Closed ikbensiep closed 9 months ago

ikbensiep commented 9 months ago

This PR implements dirt attrition when the car is outside of the racetrack (ie, slowing down), closing #8.

It uses the <g id="track"> layer loaded into the visually hidden iframe, to test the players x/y coordinates against <path id="racetrack">, using the svg method isPointinStroke().

This also meant a bit of a redo of track files (which were due for an overhaul anyway) to make sure a track complies with a few rules. Most notably, the track itself now must be the stroke on a vector path. In a previous version of the game we could get by with any vector shape as long as the track had a certain color. Read more below on the why and the how:

With trying this approach I can circumvent having to do a whole bunch of Pythagorean math to determine the on/off track status. The initial idea was to measure how far off the player is from an imagined straight line between the next and previous waypoints (by measuring the distance of a normal line square off of this line): image

Using the svg method(s) instead came at a price though.

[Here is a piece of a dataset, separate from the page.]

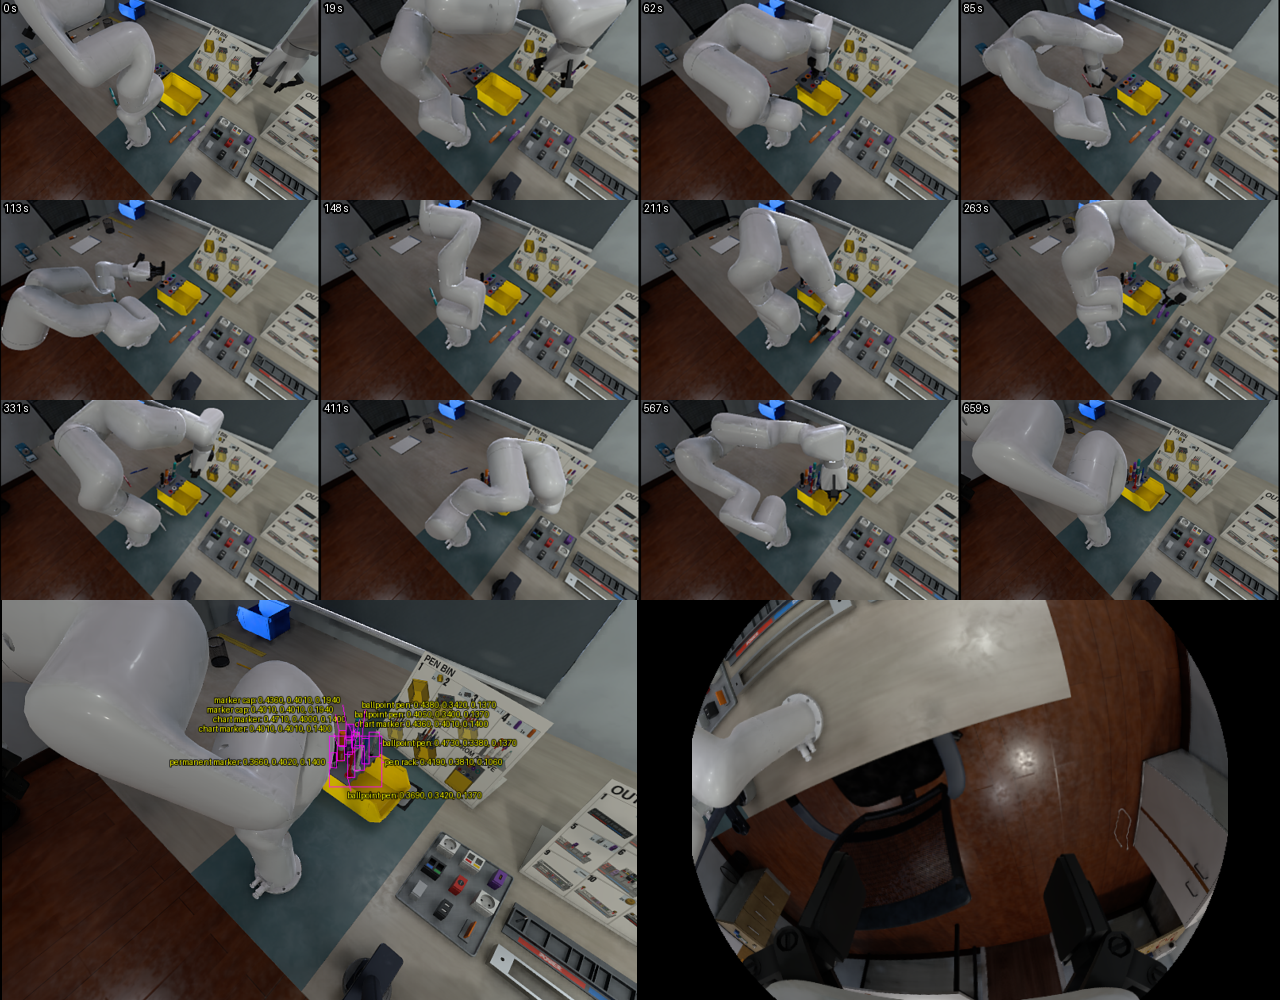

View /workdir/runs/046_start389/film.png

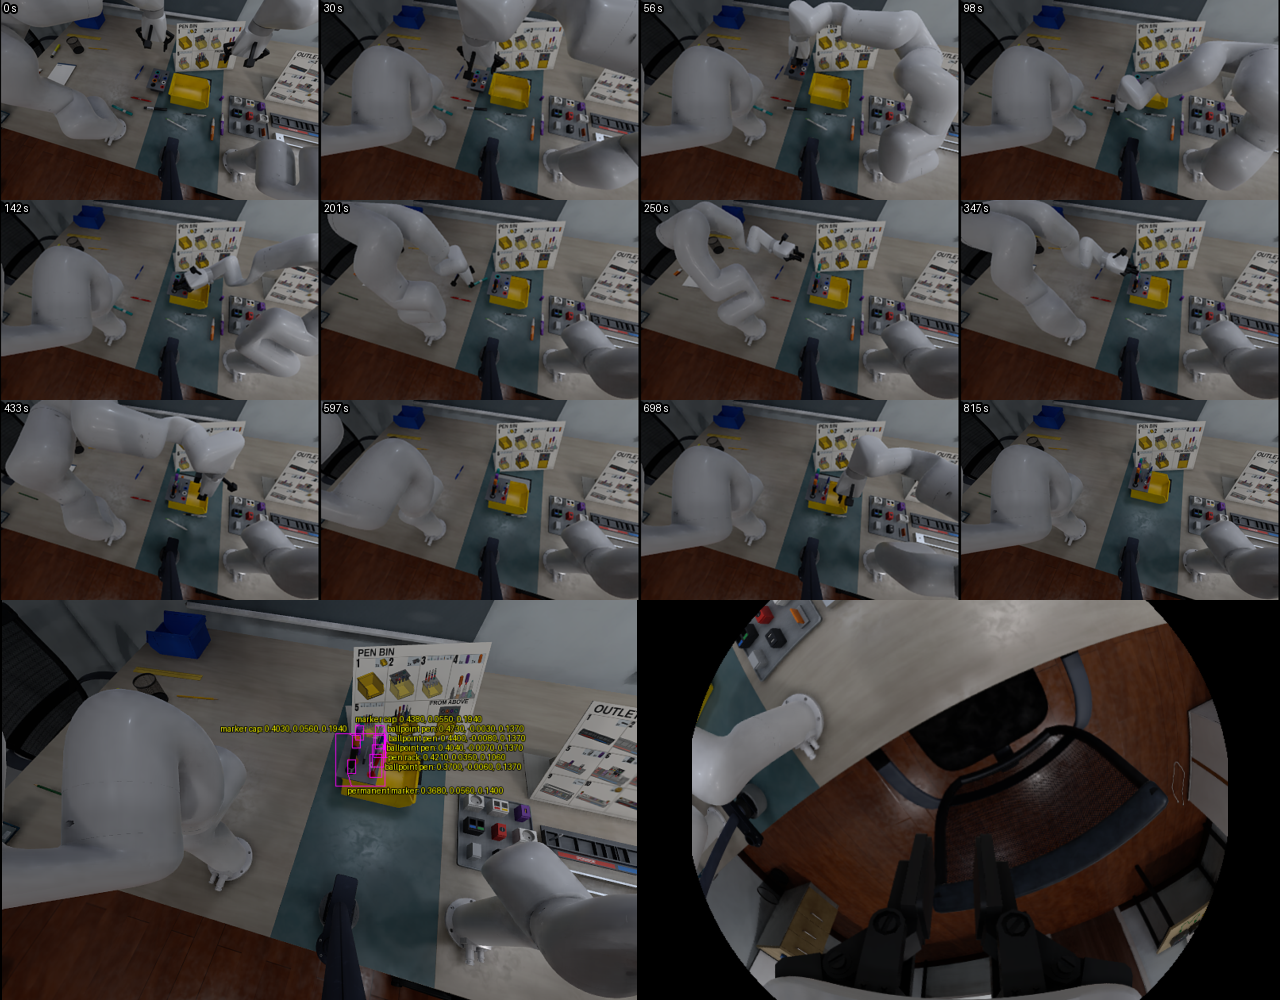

Chrome and Firefox are a bit fuzze on the documentation wether one should use new DOMPoint() or svg.createSVGPoint(). To top it off not all track files worked in the exact identical way, so when I was getting a lot off false responses to my checks it didn't occur to me that the path(s) I was doing checks on were not being rendered to screen and thus the function would always return false.

Because of some confusing results and me thinking the Stroke was too thin, I tried turning all stokes into svg shapes to test against that. Now I was getting some more confusing results, thinking that this method would test against an outer path (note how the path on the right has basically two outlines and a black will, because it is a shape with a hole punched into it, whereas the image on the left is just one stroked path without a fill color):

image

It took me way too long to realize that this method, along with its counterpart, isPointInFill(), require the svg to actually be drawn to the screen somewhere. This may sound logical, but I assumed that, since we can .querySelect() for paths on a visually hidden svg and read their xml properties -and the paths are really only a bit of math- these methods should always return correct information.

The iframe's job is to load in the entire svg, so that the entire svg file will have already been loaded when rendering out the separate layers of the svg in an img tag. Therefore, I put it in a hidden element along with some other items I want to preload. Turns out, I needed to not hide the iframe (well, not hide it entirely: of course I might still obscure it). But we still need it to be there!

Eddy's note: I'm writing this the day after and can't be bothered to find the SO link I found explaining an error I got saying stuff about a non-rendering element leading me to this insight

SVG track file rule changes

Once this confusion was cleared up, I was getting reliable results and that's where I made the decision to only stick with #racetrack's stroke outline.

This means we can definitively do away with the separate #path layer that used to house all the differently colored surface layers which would determine max speed / driveability, since we can check the actual #racetrack path that also gets rendered to screen. Less magic is good. image Old track file with a dedicated #path layer, containing separate colored shapes to give meaning to the surfaces.

So, with this change we'll now always be testing against the #racetrack outline/stroke. I'm actually in favor of this rule, and have been, because it makes laying out the track easier and consistent; in some cases i'd cheated and turned the racetrack into a filled shape, for example so that I could give it a little white outline to mark the track edge. Doing a track outline like that now means that you have to duplicate the #racetrack path, put this new copy below the racetrack and then increase the stoke width by a few pixels and make it light colored to make it outline the .. other outline :P image Example. Note how the racetrack outline is the exact same path, just a bit wider so that its color peeks out from underneath the racetrack surface.